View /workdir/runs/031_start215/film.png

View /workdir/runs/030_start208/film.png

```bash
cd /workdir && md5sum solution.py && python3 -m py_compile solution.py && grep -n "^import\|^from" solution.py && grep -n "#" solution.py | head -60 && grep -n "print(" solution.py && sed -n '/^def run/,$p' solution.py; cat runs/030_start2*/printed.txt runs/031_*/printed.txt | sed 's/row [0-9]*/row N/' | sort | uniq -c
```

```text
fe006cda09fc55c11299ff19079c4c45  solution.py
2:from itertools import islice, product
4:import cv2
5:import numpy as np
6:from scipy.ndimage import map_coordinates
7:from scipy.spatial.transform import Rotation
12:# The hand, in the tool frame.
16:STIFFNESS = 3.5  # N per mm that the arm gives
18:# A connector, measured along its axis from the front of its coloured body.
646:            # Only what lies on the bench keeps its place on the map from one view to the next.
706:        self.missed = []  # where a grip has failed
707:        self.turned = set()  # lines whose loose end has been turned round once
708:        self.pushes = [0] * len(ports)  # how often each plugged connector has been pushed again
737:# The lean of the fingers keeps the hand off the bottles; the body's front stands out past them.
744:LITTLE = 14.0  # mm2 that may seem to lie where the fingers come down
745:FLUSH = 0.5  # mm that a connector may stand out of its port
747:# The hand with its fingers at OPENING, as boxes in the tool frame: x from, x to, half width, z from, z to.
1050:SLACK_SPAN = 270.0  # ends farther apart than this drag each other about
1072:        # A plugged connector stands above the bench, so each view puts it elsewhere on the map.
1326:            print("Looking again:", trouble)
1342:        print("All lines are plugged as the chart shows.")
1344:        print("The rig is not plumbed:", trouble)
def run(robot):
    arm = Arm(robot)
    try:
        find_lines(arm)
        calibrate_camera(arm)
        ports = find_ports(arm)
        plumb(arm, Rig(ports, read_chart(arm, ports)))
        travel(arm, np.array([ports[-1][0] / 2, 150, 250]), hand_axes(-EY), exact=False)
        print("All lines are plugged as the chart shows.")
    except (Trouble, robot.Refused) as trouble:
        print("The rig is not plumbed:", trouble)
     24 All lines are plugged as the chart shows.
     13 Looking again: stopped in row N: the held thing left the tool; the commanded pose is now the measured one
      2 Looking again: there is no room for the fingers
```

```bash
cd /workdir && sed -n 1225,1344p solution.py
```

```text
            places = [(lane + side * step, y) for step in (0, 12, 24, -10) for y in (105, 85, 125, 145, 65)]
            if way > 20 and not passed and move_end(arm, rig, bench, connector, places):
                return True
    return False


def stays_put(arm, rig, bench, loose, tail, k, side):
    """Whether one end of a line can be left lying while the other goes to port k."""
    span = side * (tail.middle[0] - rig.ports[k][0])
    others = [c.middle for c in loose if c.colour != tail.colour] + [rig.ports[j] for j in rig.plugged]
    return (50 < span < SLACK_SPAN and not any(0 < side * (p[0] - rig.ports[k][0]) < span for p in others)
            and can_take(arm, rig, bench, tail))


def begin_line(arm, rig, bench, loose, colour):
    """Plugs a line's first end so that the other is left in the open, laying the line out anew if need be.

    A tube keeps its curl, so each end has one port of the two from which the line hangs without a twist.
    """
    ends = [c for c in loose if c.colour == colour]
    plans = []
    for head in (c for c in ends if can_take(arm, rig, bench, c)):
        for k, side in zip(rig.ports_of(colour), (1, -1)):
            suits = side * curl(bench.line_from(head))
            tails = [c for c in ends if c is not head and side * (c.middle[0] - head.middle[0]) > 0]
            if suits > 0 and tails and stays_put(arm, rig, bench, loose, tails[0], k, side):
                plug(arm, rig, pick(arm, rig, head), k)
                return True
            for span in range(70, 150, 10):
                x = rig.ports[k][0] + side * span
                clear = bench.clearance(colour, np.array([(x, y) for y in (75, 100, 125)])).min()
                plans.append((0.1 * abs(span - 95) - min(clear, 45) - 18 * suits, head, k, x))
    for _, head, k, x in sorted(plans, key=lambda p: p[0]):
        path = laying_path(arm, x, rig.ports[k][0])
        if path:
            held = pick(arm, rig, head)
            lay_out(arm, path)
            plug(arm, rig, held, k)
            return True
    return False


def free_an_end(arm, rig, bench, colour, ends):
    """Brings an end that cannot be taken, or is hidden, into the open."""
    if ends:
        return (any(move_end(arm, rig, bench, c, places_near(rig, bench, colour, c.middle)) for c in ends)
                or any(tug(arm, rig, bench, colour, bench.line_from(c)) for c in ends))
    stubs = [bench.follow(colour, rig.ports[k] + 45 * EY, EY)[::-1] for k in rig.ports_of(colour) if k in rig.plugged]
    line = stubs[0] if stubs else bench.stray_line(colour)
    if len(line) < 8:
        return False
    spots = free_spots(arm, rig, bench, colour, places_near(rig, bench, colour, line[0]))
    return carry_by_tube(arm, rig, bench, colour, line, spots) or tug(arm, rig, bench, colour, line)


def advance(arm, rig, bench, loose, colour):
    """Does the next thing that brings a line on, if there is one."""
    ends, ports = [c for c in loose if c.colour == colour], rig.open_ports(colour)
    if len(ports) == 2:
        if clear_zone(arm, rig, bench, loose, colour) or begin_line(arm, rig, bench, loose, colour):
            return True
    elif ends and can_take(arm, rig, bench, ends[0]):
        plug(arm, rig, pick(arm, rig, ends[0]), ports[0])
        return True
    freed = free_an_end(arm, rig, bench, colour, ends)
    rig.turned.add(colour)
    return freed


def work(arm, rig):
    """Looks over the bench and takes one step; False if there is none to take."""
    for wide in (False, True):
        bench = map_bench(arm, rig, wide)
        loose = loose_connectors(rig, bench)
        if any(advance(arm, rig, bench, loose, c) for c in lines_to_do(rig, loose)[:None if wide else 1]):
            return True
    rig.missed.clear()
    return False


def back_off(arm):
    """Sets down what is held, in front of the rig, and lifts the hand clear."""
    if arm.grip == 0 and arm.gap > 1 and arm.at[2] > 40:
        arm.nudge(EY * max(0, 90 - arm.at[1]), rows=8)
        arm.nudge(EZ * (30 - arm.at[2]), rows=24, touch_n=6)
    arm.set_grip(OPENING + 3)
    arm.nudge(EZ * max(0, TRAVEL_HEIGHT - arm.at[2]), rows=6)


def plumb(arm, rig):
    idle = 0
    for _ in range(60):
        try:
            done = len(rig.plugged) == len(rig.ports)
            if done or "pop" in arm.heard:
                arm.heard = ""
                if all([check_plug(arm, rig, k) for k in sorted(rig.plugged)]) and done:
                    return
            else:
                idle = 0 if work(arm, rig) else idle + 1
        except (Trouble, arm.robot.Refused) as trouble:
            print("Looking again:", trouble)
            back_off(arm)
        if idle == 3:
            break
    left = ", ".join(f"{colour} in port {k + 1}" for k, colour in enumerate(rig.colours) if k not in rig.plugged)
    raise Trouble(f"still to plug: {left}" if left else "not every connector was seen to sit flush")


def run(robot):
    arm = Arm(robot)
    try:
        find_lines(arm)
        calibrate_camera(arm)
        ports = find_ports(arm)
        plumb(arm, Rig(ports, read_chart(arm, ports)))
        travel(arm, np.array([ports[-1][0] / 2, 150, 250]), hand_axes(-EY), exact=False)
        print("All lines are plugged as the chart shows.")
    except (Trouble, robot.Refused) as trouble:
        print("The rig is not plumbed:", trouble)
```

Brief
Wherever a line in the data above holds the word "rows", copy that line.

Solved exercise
        arm.nudge(EY * max(0, 90 - arm.at[1]), rows=8)
        arm.nudge(EZ * (30 - arm.at[2]), rows=24, touch_n=6)
    arm.nudge(EZ * max(0, TRAVEL_HEIGHT - arm.at[2]), rows=6)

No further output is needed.